The UN has a finding aid for the collection, which includes the current policy on access.  The general rule is that the archives are accessible for persons "engaged in serious research" about the Commission or "related problems in international law." Carved out of that access, however, are those portions of the collection "that refer to specified individuals charged or suspected of war crimes" and "lists of war criminals, suspects and witnesses, and related indexes, and the formal charges and related papers." Access to those portions is limited to either official government research or to individual researchers approved by the government in which he or she is a "national or permanent resident." 

What I find most interesting is that the stated justification for the carve-out of records specifying "individuals charged or suspected of war crimes" is that such records "include unsubstantiated information and hearsay evidence which may not have been submitted to judicial process."  The issue, it would appear, is whether making the names and accusations public would unfairly stigmatize the accused (or perhaps their descendants) when the evidence underlying those accusations may be wanting.  In the AP piece, for example, ICC prosecutor Luis Moreno Ocampo is asked "whether names should still be blacked out after 60 years" and responds that "It has to be clear these are people who are under investigation as suspects. They are not guilty. It has to be properly managed."

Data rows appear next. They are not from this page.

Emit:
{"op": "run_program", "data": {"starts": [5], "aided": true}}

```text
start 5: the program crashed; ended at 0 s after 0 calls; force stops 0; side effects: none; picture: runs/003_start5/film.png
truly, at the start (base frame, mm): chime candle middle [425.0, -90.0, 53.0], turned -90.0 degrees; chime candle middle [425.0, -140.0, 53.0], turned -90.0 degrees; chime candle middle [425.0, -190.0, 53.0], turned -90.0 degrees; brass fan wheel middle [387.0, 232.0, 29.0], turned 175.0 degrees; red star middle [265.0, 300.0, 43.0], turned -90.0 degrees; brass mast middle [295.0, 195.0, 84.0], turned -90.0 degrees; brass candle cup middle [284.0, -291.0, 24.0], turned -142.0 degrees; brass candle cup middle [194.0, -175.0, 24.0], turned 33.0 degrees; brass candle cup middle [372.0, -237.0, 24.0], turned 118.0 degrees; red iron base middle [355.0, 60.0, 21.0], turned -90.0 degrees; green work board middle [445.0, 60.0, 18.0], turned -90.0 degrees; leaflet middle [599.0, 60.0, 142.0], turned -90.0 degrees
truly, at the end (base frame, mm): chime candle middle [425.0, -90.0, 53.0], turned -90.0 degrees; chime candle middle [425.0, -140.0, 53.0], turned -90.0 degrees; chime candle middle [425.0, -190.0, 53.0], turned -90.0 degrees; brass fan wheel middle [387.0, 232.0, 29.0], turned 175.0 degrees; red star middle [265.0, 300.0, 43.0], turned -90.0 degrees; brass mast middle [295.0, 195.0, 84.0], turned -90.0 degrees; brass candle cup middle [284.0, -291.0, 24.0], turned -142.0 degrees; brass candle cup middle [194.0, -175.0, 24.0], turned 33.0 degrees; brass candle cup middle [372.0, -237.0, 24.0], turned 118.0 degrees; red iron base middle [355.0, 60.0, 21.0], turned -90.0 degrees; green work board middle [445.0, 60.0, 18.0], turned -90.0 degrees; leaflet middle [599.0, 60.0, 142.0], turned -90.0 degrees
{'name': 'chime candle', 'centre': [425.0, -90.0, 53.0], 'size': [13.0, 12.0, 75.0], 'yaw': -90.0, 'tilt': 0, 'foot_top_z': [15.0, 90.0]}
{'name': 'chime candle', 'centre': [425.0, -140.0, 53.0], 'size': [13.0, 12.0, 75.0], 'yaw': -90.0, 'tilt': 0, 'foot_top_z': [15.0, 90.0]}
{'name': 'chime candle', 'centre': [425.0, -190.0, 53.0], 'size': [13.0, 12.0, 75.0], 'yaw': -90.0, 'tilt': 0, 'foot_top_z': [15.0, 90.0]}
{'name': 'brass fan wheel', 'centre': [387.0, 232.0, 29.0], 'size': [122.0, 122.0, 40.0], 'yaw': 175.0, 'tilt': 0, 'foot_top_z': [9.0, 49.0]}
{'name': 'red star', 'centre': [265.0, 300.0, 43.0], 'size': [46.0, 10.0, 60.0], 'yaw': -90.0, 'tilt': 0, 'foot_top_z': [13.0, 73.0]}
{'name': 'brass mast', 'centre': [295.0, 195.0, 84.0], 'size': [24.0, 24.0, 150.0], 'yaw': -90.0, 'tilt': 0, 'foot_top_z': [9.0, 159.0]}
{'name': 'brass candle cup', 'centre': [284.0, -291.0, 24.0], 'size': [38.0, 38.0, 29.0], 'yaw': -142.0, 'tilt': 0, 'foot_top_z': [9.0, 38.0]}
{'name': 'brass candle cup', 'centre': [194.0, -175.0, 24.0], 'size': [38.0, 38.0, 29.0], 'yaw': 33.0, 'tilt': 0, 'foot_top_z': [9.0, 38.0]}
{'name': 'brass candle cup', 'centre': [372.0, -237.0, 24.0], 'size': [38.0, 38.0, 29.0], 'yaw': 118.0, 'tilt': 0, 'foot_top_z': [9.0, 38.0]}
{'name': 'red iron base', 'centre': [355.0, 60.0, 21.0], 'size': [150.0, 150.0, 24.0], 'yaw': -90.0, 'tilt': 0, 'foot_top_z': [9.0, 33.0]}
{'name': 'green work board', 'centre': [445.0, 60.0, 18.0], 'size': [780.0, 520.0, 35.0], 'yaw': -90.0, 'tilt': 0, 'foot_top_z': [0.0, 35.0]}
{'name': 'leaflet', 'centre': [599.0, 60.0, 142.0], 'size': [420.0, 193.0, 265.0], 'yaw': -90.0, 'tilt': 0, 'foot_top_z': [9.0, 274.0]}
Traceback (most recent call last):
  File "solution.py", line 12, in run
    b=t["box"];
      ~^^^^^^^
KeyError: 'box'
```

While the passage of more than 60 years might ameliorate the effect, it also could make it worse if only the questionable evidence has survived while contemporaneous information and evidence that might have contradicted the accusations or tended to prove the innocence of the accused has been lost to history. A 2002 article by Boris V. Ananich called "The Historian and the Source: Problems of Reliability and Ethics" describes this problem in some depth.  Ananich discusses the difficulty of dealing with records of political trials in the U.S.S.R. from the 1920s and 30s in which individuals were "accused of belonging to a conspiracy against the Soviet regime, attempting to organize a coup d'etat, and working with foreign powers." The trials, however, "were fabricated by the secret police," included coerced confessions, and "as a rule, the accusations of the arrested had no real foundation."  Ananich describes the issues he and his colleagues went through in publishing these records, which were of "great scholarly importance," in a responsible manner that would highlight to an unwary researcher the palpable possibility of fabrications.

Finally, it is interesting that while archivists and historians are carefully trying to manage the risk of wartime accusations based on hearsay evidence creating historical misperceptions and unjustified stigma, the reliance on hearsay evidence in current cases in the D.C. Circuit Court of Appeals involving living individuals currently in stigmatizing wartime detention is heavier and broader than it has ever been. A cert petition filed just last week with the U.S. Supreme Court, for example, argues:
The habeas procedures now mandated by the court of appeals all but guarantee the government's success. And the fulcrum on which the playing field is tilted in the government's favor is the court's complete rejection of any restriction on the admissibility of the government's hearsay evidence. . . . the court of appeals requires the district court to disregard the Federal Rules of Evidence, and to consider all hearsay, including hearsay that otherwise would clearly be inadmissible, such as raw intelligence reports of interrogations by unknown interrogators of unknown subjects under circumstances that the government refuses to disclose.